The 2008 financial crisis took two years to drive the same line from 5 percent to 10. COVID did 3.5 to 14.8 in two months.

The unemployment vertical wasn't even the most extreme.

The 10-year Treasury yield collapsed from 1.5 percent to 0.5 — a generational low, set during what was supposed to be a temporary shock. GDP fell from $21.9 trillion to $20.0 trillion in a single quarter, the worst annualized contraction since the Great Depression.

The signature of COVID, on this chart, isn't any one line. It's that every line moved at once.

Now look at what happened next.

Unemployment crossed back under 5 percent in September 2021 — seventeen months after its peak. The same recovery, after 2008, had taken six years.

There is room to argue about whether the cost was worth it. There is no room to argue about the speed.

Then prices started moving.

Year-over-year inflation crossed 4 percent in April 2021, after a decade in which it had barely touched three. By June 2022 it hit 9.0 percent.

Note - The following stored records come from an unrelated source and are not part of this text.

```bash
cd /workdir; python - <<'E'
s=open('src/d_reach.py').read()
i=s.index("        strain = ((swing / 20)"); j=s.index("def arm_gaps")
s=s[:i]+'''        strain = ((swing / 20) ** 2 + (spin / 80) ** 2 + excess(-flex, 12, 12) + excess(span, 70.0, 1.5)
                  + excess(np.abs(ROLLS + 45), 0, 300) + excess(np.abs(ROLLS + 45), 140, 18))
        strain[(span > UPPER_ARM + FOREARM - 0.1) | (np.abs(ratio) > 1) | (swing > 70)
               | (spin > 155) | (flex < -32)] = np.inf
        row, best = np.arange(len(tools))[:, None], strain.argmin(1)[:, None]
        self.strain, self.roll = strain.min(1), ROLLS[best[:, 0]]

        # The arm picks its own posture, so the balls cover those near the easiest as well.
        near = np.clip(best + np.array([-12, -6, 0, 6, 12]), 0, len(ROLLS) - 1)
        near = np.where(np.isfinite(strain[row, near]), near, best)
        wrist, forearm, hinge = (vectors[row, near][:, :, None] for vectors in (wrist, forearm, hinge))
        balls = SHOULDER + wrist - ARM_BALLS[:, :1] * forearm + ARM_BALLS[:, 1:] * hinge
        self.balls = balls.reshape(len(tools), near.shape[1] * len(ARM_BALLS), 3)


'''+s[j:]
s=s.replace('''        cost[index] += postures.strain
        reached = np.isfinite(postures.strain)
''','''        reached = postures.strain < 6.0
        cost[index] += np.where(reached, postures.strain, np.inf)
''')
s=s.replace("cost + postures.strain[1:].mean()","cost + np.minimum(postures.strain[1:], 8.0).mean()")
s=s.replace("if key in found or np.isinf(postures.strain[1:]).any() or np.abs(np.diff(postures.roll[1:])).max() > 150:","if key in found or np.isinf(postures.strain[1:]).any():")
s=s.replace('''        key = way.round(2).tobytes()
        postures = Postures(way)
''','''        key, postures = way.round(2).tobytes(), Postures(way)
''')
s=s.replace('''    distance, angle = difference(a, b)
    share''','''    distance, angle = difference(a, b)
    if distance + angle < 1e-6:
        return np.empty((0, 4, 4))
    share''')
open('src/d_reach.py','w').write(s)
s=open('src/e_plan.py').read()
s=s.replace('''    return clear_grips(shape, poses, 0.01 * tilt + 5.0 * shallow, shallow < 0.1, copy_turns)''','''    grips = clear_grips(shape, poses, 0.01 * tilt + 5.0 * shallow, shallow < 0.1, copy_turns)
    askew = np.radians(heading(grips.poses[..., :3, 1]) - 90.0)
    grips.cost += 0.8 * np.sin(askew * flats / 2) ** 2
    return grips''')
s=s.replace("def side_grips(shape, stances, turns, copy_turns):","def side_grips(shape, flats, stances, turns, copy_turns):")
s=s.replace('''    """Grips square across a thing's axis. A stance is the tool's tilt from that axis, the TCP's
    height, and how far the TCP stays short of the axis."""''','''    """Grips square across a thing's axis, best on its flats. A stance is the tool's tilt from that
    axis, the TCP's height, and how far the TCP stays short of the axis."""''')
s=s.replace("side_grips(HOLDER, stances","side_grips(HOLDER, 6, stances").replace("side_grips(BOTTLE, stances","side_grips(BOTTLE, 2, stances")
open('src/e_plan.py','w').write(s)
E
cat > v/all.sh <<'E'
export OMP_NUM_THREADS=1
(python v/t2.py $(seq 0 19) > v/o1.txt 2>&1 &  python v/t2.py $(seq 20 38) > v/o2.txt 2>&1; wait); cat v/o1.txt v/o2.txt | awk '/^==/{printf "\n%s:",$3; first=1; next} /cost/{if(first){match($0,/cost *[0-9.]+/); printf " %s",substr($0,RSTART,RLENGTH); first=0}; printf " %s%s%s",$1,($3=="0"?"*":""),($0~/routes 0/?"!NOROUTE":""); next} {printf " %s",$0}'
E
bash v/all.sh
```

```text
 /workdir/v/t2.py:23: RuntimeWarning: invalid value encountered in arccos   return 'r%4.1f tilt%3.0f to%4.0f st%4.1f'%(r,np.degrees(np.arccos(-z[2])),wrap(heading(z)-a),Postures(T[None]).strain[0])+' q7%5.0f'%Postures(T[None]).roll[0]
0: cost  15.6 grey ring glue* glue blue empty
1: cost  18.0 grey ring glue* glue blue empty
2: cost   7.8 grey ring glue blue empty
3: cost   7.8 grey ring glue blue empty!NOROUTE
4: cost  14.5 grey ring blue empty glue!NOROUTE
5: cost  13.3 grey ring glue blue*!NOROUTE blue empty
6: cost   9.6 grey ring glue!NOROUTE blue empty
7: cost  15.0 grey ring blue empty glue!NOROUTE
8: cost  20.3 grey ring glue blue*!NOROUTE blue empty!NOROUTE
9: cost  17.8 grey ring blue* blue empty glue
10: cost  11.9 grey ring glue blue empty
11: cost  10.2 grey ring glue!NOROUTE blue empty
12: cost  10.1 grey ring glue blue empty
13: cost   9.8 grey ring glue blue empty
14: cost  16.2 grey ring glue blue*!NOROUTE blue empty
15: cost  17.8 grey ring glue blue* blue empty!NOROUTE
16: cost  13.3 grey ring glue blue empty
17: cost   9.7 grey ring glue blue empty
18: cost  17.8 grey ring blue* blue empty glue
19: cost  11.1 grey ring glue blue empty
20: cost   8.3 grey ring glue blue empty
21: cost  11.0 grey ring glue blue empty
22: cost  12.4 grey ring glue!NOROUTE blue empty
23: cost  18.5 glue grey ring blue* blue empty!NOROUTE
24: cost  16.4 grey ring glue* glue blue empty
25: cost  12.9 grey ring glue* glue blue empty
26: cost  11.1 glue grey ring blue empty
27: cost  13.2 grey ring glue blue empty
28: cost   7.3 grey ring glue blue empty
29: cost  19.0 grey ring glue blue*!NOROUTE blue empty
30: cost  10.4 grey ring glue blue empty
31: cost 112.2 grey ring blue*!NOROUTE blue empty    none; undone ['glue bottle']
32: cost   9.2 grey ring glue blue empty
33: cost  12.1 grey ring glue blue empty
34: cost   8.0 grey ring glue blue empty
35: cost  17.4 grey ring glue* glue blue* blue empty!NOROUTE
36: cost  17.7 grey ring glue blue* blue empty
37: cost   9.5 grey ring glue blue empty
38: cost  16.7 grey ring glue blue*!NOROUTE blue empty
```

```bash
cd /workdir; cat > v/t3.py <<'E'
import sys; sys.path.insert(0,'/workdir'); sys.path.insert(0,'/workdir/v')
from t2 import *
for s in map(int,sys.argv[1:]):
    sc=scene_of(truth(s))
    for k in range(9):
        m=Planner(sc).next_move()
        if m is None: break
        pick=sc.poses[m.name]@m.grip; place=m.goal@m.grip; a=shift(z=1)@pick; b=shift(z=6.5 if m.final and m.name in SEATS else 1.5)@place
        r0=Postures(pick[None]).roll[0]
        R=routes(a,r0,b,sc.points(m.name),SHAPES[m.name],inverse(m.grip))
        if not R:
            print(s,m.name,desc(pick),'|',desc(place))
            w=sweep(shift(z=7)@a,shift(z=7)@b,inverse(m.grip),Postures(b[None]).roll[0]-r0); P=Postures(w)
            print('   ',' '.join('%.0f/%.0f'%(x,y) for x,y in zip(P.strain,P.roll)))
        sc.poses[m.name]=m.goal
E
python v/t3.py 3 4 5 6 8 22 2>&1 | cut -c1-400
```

The pandemic stimulus had pulled forward demand, supply chains were broken, and the trillions injected to soften the unemployment shock had to find somewhere to spend themselves. A generation of Americans were learning, in real time, what inflation actually feels like.

The bond market noticed.

The 10-year Treasury, which had bottomed at 0.5 percent in August 2020, hit 5.0 percent in October 2023 — a ten-fold rise in three years. The cost of a mortgage doubled. The cost of corporate debt rose. The cost of governments financing their deficits rose.

This is what monetary tightening looks like in a chart.

Today is May 2026. Five years on from the worst of it.

Unemployment sits at 4.3 percent — higher than the pre-COVID floor, but lower than at any point in the half-century before 2018. Inflation came down to under three percent in early 2026, and has been quietly re-accelerating since: the April reading was 4.0. The 10-year yield has settled around 4.5 percent — three times its pre-COVID level, and within touching distance of its 2023 peak.

None of these lines are where they were in February 2020. None of them, perhaps, ever will be.